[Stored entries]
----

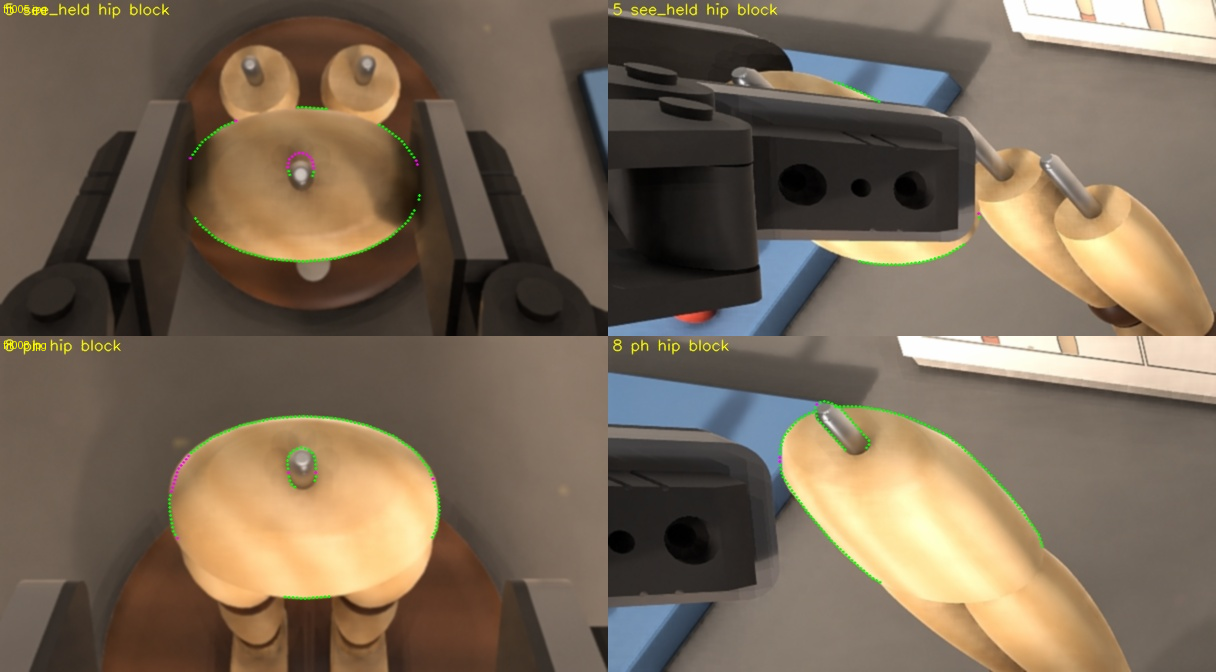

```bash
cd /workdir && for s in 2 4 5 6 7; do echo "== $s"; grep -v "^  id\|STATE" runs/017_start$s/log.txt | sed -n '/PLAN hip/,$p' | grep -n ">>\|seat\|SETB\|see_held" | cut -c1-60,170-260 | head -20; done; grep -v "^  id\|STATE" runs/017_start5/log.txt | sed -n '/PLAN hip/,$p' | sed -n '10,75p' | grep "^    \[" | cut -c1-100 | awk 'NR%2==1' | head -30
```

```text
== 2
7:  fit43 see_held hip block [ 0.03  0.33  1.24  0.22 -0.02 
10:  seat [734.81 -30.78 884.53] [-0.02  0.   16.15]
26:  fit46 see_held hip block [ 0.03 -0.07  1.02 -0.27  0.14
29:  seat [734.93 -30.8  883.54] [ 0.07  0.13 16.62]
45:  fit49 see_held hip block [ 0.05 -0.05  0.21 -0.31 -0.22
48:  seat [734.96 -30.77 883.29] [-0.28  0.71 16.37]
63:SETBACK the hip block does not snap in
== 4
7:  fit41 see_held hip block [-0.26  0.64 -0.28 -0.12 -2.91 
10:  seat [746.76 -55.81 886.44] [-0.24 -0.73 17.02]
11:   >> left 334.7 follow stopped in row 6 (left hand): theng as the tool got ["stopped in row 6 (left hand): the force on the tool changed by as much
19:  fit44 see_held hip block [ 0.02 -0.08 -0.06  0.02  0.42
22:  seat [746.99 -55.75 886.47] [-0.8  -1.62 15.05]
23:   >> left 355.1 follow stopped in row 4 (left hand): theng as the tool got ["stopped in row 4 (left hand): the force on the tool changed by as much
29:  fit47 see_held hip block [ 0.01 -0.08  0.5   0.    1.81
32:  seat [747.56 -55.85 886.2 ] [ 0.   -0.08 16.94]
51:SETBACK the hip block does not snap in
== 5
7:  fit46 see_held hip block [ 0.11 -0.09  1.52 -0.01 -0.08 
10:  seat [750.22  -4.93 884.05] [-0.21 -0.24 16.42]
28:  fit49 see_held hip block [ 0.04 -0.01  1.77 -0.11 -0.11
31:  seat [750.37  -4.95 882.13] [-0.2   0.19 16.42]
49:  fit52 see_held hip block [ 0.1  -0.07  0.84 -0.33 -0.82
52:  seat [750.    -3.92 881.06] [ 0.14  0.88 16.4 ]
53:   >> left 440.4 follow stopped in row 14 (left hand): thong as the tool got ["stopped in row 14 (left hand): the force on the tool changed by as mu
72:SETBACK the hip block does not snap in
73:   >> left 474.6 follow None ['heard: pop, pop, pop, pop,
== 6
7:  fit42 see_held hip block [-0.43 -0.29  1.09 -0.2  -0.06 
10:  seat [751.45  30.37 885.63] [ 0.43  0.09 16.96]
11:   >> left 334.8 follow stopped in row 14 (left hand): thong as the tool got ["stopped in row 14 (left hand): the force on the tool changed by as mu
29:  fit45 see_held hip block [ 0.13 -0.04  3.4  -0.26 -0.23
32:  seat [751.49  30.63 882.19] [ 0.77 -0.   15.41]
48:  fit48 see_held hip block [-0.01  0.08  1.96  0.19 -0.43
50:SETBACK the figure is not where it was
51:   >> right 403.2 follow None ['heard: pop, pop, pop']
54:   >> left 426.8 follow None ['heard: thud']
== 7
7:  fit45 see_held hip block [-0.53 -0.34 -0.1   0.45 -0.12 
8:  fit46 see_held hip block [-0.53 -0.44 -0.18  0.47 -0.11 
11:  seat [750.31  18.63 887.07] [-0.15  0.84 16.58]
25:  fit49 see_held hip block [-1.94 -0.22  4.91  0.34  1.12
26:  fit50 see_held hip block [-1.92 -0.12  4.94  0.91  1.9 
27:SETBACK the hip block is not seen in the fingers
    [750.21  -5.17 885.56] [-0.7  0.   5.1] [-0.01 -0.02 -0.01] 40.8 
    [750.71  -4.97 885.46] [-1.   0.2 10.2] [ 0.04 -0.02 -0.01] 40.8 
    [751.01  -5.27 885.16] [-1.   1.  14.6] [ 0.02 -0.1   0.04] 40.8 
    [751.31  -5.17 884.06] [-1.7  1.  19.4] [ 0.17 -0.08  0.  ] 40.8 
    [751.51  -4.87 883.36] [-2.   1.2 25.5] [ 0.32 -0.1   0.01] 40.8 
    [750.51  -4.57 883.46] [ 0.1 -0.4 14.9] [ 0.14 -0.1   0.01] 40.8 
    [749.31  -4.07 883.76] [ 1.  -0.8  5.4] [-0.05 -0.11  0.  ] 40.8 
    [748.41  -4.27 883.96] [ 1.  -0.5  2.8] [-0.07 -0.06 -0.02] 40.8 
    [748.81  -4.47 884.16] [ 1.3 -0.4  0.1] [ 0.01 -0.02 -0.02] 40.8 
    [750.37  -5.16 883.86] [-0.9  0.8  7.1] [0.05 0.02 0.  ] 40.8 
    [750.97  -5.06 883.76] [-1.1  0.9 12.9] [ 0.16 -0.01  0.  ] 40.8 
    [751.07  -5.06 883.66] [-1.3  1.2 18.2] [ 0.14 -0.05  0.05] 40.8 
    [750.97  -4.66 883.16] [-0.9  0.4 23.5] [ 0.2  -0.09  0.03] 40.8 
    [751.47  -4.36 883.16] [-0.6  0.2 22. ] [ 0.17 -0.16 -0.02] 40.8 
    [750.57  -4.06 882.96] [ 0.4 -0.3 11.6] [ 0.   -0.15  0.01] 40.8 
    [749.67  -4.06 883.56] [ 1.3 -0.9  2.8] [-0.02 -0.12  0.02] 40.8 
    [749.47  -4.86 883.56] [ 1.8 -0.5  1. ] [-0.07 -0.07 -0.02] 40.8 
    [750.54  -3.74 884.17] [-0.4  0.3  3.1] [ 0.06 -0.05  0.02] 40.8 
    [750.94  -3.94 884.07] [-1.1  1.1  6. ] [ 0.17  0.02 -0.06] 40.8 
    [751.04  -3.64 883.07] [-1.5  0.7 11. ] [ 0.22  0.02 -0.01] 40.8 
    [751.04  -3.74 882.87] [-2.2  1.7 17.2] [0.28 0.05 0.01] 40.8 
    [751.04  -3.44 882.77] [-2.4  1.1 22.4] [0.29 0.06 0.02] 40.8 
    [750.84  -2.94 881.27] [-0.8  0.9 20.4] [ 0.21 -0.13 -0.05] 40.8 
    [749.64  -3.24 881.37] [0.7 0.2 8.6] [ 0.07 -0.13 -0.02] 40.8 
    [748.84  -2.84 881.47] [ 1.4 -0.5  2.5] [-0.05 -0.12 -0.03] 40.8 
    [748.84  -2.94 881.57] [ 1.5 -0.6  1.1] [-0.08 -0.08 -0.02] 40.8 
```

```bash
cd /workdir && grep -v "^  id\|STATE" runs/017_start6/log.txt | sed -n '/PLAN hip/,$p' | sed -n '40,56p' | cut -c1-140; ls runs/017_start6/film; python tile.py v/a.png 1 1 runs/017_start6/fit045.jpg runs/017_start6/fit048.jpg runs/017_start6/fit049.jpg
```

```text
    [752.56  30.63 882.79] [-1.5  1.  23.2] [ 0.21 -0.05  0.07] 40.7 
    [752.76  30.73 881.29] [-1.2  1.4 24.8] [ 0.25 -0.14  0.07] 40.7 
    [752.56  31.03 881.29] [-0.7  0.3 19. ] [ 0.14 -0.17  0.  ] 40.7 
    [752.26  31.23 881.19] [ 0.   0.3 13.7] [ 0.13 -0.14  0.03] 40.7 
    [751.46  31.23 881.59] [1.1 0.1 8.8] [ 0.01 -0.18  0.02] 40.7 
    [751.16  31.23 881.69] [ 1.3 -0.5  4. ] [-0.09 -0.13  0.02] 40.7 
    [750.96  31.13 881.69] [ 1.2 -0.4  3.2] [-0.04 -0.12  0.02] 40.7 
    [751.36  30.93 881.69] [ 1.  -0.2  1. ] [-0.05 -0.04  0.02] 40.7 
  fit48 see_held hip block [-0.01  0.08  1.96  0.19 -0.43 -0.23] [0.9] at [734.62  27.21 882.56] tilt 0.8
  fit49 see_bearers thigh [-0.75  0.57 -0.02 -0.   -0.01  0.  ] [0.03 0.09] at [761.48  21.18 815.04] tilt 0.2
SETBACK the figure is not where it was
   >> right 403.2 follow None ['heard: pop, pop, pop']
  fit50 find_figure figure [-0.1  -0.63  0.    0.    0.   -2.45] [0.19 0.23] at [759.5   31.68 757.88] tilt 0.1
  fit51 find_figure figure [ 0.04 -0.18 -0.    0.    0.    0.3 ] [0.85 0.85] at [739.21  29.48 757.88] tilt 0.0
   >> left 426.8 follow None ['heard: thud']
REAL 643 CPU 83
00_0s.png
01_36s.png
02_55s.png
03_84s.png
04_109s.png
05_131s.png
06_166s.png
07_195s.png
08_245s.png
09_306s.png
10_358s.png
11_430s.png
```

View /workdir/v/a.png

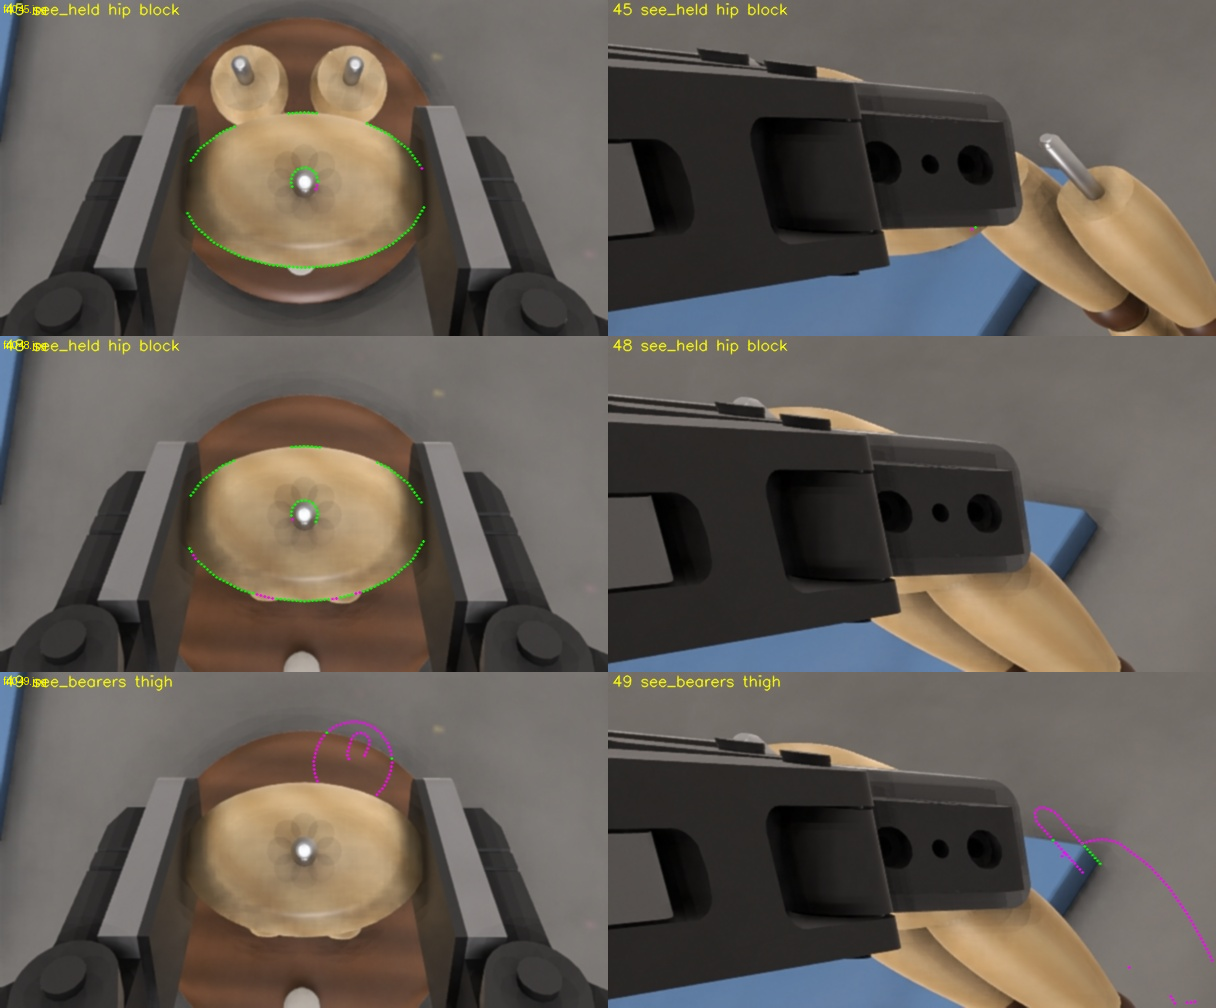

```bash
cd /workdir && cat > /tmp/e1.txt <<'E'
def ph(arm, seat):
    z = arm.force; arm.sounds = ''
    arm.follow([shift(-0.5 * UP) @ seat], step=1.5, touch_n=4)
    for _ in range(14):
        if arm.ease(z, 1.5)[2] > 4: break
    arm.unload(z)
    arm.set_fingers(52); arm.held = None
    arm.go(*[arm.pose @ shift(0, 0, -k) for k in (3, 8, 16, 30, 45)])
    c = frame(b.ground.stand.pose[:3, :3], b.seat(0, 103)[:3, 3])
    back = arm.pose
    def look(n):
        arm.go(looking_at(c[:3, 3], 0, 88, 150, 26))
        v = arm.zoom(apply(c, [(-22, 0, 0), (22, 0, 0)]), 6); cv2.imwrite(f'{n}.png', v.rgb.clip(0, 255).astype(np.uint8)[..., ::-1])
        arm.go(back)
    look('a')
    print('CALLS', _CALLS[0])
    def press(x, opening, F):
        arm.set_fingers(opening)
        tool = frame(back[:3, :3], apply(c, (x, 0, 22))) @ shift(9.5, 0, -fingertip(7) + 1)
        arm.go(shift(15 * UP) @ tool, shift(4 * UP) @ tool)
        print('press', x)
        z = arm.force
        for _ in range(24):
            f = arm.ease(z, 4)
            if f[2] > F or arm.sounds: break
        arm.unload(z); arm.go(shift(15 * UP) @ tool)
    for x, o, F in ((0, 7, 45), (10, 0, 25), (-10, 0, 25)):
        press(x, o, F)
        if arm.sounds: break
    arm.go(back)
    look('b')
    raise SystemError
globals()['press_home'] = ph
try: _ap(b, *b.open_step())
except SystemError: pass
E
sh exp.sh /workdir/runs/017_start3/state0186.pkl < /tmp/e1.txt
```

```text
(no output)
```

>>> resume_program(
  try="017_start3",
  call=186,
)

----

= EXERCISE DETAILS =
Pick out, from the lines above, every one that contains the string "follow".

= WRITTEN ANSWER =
11:   >> left 334.7 follow stopped in row 6 (left hand): theng as the tool got ["stopped in row 6 (left hand): the force on the tool changed by as much
23:   >> left 355.1 follow stopped in row 4 (left hand): theng as the tool got ["stopped in row 4 (left hand): the force on the tool changed by as much
53:   >> left 440.4 follow stopped in row 14 (left hand): thong as the tool got ["stopped in row 14 (left hand): the force on the tool changed by as mu
73:   >> left 474.6 follow None ['heard: pop, pop, pop, pop,
11:   >> left 334.8 follow stopped in row 14 (left hand): thong as the tool got ["stopped in row 14 (left hand): the force on the tool changed by as mu
51:   >> right 403.2 follow None ['heard: pop, pop, pop']
54:   >> left 426.8 follow None ['heard: thud']
   >> right 403.2 follow None ['heard: pop, pop, pop']
   >> left 426.8 follow None ['heard: thud']
    arm.follow([shift(-0.5 * UP) @ seat], step=1.5, touch_n=4)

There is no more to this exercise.